Neurobiology of Disease
Neural Progenitor Cell Transplants in Niemann-Pick Mice
L. S. Shihabuddin, S. Numan, M. R. Huff, J. C. Dodge, J. Clarke, S. L. Macauley, W. Yang, T. V. Taksir, G. Parsons, M. A. Passini, F. H. Gage, and G. R. Stewart
(see pages 10642-10651)
Without acid sphingomyelinase (ASM), lysosomes accumulate excess sphingomyelin and cholesterol, resulting in the inherited type-A Niemann-Pick disease (NPD-A), a fatal childhood disorder with enlarged organs and neurodegeneration. Various therapeutic approaches have been tried in such storage diseases, and now neural progenitor cells (NPCs) are taking center stage. This week Shihabuddin et al. isolated NPCs from adult mouse forebrain and transduced them with a retroviral vector driving overexpression of human ASM (hASM). Once transplanted into the brains of mice lacking the ASM gene, the engineered cells migrated away from the injection site, differentiated into neurons, and survived for up to 10 weeks. In vitro, ASM activity released from gene-modified NPCs was fivefold higher than controls.

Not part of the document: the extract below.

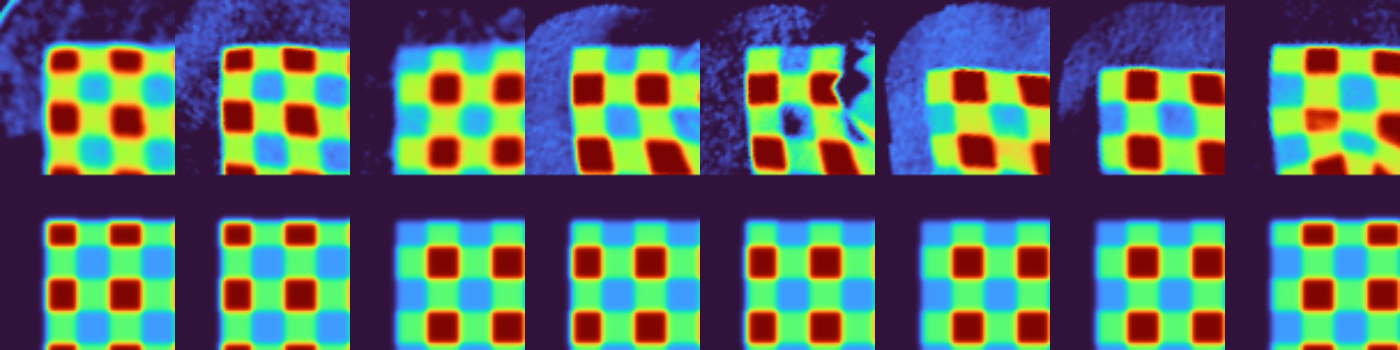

Although immunostaining detected only low levels of hASM in vivo, PCR showed expression of ASM mRNA, and, most importantly, pathological accumulation of cholesterol was reduced, at least in the region to which the NPCs migrated. It's encouraging, but hurdles remain before this can become a treatment strategy for this disorder.
A, Transduced neuronal precursor cells express hASM (red) 1 week after selection. B, High magnification shows punctate lysosomal localization of hASM. Nuclei are counterstained blue with 4′,6′-diamidino-2-phenylindole. See the article by Shihabuddin et al. for details.